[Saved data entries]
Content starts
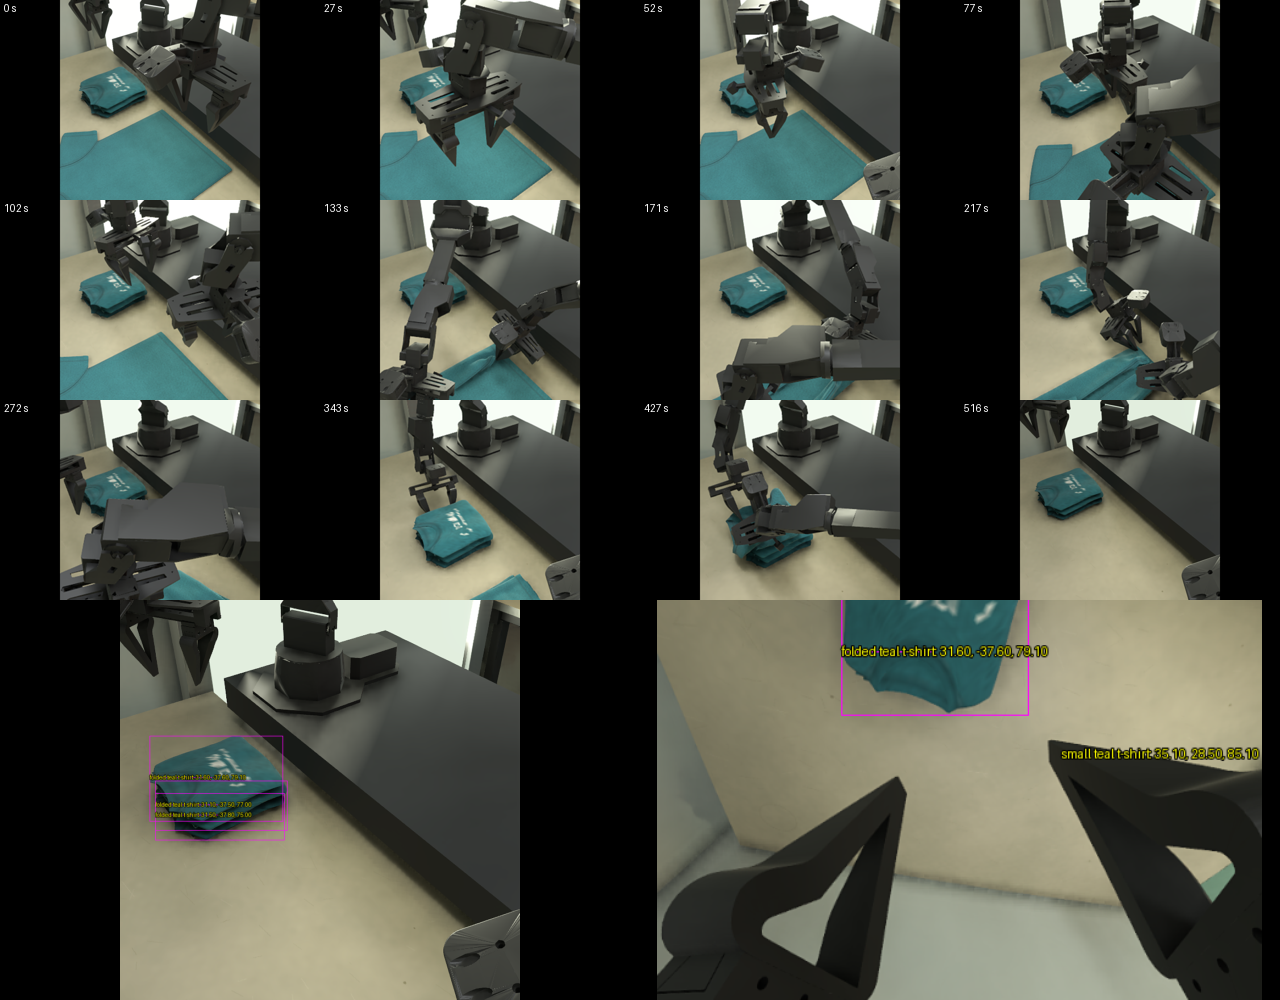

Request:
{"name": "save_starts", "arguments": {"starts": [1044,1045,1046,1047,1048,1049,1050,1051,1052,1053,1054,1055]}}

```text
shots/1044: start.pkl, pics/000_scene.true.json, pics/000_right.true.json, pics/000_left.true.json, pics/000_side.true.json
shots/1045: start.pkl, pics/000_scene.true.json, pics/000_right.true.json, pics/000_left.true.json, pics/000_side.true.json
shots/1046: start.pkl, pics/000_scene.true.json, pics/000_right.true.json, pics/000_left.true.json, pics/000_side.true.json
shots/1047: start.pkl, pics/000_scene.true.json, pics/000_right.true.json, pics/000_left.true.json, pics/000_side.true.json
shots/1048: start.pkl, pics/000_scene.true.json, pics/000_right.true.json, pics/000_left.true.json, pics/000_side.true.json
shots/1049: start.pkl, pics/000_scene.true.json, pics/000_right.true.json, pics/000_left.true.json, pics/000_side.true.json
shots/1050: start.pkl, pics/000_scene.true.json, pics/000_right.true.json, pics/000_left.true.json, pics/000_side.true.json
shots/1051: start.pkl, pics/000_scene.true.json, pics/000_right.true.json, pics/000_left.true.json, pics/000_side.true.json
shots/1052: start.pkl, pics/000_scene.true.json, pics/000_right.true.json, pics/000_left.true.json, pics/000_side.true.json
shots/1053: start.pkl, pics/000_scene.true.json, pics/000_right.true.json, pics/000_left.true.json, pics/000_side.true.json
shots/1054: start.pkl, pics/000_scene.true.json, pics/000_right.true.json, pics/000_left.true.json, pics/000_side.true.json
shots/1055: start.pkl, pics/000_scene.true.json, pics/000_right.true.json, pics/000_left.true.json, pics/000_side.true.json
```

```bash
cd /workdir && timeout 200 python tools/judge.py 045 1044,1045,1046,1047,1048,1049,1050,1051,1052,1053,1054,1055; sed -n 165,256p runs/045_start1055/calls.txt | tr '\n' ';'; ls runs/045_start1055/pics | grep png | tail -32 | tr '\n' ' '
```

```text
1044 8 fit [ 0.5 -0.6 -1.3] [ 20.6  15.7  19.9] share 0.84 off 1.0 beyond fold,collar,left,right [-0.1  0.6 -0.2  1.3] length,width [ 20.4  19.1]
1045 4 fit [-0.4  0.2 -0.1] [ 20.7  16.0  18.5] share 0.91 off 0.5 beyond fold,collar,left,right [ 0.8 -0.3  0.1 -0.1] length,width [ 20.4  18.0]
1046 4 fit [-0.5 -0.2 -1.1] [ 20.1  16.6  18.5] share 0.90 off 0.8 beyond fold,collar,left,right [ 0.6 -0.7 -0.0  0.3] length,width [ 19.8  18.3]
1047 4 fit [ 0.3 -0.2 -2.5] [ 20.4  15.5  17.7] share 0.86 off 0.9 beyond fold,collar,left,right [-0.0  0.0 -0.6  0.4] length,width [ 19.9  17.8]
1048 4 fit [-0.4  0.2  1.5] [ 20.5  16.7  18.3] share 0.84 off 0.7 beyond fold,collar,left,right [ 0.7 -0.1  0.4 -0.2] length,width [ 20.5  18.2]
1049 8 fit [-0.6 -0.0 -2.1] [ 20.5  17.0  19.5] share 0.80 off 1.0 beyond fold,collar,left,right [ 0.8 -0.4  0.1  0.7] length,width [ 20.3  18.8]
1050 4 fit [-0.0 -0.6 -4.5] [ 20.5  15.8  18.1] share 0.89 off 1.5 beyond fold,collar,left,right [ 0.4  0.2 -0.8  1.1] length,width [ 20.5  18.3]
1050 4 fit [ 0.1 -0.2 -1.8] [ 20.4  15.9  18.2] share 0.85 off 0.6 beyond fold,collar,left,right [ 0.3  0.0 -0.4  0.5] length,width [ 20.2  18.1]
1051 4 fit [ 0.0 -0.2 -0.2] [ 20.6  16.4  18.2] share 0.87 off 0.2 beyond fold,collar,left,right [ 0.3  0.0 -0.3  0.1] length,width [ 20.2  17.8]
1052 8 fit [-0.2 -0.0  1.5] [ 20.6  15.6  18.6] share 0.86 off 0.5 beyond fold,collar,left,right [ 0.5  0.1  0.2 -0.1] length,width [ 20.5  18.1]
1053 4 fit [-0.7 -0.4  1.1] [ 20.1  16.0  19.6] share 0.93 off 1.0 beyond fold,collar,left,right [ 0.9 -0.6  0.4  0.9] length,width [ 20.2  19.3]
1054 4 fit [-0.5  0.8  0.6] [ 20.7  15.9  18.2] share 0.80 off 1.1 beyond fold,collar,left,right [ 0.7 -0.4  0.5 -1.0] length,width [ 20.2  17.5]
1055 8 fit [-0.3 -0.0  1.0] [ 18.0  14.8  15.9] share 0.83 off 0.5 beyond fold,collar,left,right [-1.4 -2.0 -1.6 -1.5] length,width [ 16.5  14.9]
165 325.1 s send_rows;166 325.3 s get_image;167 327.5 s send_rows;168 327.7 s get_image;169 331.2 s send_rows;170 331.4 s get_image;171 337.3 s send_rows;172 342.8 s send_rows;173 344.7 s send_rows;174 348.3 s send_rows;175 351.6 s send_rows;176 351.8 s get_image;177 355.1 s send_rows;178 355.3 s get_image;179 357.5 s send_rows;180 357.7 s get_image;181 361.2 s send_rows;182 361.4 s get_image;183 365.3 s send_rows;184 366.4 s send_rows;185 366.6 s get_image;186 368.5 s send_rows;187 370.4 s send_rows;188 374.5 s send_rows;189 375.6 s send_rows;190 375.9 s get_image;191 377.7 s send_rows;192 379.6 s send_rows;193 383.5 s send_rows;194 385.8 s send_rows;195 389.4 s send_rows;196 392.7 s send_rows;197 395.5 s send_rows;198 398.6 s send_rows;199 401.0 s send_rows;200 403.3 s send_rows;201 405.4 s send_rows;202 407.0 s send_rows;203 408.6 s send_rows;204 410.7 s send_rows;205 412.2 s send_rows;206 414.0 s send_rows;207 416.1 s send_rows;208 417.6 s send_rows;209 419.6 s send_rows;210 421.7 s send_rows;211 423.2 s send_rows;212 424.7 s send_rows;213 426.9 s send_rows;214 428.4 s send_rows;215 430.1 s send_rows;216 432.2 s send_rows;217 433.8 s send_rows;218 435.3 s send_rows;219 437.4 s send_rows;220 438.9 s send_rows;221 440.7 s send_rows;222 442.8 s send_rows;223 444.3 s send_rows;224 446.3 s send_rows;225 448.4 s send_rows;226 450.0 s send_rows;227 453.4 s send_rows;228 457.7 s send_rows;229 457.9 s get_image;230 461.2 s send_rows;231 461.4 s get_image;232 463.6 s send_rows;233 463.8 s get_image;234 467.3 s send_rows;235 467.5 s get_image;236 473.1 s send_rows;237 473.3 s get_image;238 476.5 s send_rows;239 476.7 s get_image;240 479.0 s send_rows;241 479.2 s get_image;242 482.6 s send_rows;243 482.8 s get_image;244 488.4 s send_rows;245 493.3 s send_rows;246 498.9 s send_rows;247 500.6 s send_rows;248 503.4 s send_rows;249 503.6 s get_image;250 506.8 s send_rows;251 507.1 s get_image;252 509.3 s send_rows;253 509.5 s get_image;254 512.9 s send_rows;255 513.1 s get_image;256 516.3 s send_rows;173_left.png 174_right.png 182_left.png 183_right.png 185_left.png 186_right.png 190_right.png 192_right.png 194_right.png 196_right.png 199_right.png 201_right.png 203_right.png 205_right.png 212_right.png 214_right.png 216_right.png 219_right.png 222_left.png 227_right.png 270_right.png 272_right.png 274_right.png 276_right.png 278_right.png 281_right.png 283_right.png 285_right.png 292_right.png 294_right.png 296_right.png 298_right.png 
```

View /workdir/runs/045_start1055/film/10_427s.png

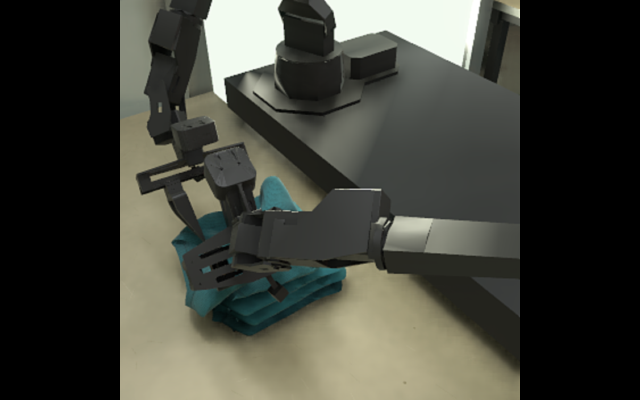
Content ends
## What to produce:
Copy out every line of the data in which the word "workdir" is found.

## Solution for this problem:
cd /workdir && timeout 200 python tools/judge.py 045 1044,1045,1046,1047,1048,1049,1050,1051,1052,1053,1054,1055; sed -n 165,256p runs/045_start1055/calls.txt | tr '\n' ';'; ls runs/045_start1055/pics | grep png | tail -32 | tr '\n' ' '
View /workdir/runs/045_start1055/film/10_427s.png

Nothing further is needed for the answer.